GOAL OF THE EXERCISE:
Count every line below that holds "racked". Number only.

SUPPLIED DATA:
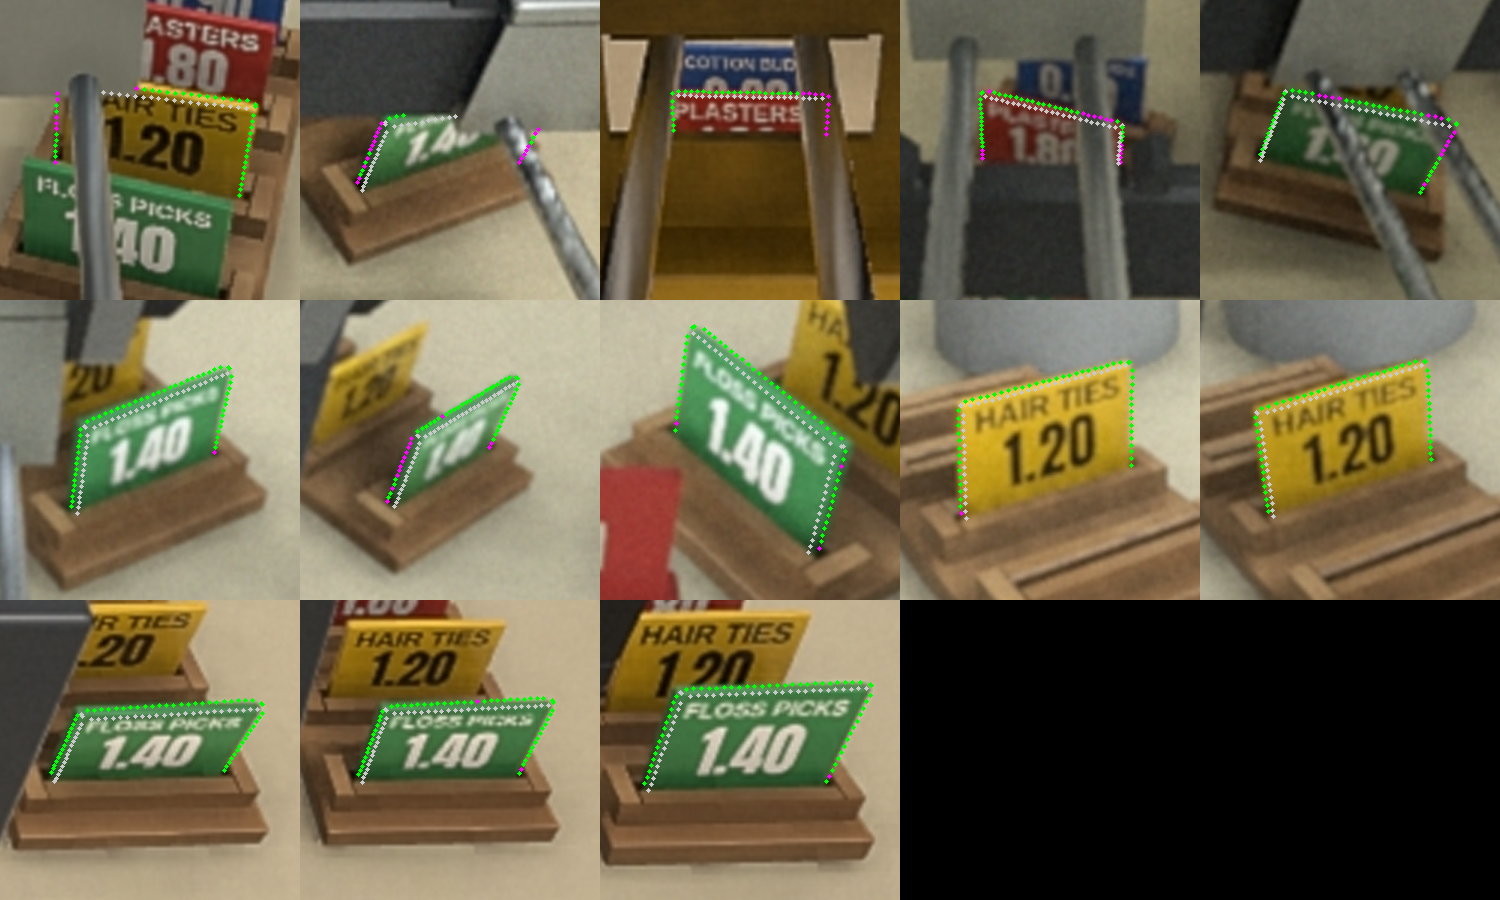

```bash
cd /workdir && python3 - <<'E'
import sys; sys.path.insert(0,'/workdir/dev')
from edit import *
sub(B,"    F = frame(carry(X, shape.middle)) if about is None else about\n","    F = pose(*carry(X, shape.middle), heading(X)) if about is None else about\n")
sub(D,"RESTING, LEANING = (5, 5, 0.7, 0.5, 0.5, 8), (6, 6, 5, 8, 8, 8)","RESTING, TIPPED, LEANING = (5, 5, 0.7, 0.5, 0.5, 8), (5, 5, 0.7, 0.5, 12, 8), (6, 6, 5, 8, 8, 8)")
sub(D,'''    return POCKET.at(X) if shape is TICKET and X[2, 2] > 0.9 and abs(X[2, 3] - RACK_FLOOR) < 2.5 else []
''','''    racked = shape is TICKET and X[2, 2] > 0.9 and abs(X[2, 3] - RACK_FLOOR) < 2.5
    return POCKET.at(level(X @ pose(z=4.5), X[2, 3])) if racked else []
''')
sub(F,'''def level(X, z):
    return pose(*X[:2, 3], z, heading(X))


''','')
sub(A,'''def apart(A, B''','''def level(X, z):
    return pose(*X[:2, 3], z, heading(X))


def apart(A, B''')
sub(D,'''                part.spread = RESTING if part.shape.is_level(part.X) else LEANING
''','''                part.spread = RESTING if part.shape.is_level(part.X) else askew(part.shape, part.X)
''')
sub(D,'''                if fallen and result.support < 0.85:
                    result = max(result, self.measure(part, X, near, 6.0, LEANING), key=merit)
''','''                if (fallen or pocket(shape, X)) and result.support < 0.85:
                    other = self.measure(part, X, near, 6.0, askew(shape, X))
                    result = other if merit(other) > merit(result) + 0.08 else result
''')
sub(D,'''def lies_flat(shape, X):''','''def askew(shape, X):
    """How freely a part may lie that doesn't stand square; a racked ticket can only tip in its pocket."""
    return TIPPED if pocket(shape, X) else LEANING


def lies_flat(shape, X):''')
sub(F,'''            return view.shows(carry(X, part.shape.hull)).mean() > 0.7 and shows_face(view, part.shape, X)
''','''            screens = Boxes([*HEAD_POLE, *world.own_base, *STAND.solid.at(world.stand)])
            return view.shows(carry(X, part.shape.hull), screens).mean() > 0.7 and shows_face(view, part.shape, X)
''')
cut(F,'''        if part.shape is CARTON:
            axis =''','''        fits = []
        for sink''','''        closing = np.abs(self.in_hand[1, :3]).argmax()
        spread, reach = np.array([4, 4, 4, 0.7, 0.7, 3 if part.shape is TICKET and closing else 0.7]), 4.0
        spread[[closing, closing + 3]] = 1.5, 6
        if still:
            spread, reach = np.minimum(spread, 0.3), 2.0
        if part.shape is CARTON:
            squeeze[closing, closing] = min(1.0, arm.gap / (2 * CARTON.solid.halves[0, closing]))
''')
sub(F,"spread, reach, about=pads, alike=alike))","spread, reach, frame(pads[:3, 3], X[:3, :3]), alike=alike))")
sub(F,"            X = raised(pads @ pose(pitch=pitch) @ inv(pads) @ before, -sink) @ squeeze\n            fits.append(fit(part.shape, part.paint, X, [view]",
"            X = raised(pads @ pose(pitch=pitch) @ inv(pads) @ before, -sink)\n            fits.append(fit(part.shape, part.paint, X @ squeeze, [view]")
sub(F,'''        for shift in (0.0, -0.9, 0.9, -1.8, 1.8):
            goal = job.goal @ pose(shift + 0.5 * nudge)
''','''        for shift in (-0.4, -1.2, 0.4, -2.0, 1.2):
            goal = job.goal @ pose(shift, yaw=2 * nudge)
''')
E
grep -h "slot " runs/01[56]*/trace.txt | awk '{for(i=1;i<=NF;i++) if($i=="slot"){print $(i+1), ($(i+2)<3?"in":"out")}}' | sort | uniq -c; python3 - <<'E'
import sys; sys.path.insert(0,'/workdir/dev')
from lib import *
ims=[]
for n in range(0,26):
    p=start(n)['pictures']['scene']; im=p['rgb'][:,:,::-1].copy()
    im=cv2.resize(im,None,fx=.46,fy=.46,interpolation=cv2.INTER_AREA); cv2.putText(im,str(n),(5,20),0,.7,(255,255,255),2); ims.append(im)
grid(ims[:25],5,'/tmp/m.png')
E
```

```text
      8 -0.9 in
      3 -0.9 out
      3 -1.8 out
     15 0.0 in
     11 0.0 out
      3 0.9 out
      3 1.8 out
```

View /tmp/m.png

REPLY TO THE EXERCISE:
3